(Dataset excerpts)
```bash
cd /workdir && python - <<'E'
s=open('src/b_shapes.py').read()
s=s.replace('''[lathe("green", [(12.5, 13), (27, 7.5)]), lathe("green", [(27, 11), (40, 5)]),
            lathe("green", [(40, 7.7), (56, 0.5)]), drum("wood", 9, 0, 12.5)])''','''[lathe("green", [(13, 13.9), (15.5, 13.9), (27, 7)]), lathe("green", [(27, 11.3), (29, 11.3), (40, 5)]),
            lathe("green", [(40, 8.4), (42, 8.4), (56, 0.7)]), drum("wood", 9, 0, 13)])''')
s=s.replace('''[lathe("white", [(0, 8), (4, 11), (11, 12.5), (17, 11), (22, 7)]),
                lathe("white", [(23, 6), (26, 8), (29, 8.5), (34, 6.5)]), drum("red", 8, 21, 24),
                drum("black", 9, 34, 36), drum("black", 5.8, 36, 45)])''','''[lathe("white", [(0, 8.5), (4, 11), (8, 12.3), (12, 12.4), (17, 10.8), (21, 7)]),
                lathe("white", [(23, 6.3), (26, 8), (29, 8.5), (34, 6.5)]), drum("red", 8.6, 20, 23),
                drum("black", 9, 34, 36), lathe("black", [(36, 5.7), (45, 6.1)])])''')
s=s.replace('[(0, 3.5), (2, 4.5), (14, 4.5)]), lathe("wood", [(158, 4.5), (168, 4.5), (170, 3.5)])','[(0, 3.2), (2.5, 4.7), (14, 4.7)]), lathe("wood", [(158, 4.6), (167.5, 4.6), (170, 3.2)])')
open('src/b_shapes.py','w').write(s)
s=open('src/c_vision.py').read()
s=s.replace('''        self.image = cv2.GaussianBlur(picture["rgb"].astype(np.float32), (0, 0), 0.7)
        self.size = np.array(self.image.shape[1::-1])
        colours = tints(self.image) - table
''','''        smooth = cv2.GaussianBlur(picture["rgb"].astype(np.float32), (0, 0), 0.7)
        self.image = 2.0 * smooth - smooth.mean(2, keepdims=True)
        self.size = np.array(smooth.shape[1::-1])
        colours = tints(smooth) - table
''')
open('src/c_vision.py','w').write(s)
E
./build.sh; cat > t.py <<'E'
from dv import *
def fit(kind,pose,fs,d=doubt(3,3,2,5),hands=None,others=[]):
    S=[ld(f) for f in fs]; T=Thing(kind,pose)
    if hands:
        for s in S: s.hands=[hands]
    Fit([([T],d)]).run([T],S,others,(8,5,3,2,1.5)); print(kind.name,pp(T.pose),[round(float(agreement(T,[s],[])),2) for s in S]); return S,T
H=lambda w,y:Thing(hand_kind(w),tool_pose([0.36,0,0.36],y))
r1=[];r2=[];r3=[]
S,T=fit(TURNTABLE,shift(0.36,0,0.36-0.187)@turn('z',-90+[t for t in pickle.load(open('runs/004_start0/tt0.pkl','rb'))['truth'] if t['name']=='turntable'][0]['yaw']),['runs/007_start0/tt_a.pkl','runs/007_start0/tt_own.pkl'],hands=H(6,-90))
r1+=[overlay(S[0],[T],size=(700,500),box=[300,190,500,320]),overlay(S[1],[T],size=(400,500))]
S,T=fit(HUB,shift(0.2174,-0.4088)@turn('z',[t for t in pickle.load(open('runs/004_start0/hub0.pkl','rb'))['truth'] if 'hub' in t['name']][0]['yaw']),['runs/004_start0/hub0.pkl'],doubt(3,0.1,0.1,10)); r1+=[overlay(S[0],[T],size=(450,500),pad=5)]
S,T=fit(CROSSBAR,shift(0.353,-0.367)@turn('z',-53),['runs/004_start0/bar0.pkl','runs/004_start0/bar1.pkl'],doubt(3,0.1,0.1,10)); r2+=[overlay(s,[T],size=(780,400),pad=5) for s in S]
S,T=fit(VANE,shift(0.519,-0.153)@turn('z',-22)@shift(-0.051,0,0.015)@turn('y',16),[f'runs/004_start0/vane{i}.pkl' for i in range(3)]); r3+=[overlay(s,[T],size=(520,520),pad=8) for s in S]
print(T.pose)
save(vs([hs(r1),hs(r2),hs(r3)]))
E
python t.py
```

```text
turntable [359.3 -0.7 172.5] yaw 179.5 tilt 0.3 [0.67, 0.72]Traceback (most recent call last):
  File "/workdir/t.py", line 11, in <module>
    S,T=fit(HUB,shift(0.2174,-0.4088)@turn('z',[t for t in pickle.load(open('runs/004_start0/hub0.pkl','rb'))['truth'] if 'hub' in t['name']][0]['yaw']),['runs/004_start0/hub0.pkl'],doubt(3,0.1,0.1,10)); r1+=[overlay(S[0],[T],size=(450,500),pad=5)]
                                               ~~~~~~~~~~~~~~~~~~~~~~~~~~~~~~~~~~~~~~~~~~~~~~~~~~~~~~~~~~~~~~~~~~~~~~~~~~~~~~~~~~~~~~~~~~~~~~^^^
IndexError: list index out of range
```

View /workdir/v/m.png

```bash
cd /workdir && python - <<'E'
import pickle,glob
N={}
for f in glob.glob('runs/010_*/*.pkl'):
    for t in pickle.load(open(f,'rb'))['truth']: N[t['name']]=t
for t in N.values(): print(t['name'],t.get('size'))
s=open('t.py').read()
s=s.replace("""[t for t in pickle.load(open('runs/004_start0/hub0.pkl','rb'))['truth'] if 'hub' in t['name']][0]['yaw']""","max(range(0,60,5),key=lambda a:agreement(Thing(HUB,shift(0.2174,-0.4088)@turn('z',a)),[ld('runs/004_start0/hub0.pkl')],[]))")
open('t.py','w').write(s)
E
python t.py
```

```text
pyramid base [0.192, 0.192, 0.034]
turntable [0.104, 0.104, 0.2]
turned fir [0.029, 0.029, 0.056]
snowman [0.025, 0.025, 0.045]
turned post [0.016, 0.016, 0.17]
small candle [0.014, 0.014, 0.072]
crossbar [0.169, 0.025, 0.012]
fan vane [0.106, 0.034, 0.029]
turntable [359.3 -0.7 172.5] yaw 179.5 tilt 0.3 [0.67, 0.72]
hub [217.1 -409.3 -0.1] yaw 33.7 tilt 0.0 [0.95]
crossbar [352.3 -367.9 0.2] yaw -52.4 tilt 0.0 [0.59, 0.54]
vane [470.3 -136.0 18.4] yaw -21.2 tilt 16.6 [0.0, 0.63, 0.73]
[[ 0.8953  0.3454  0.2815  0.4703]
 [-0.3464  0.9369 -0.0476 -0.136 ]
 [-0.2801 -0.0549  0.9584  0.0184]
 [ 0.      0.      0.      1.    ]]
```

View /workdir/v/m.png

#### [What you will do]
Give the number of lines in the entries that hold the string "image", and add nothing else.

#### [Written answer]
4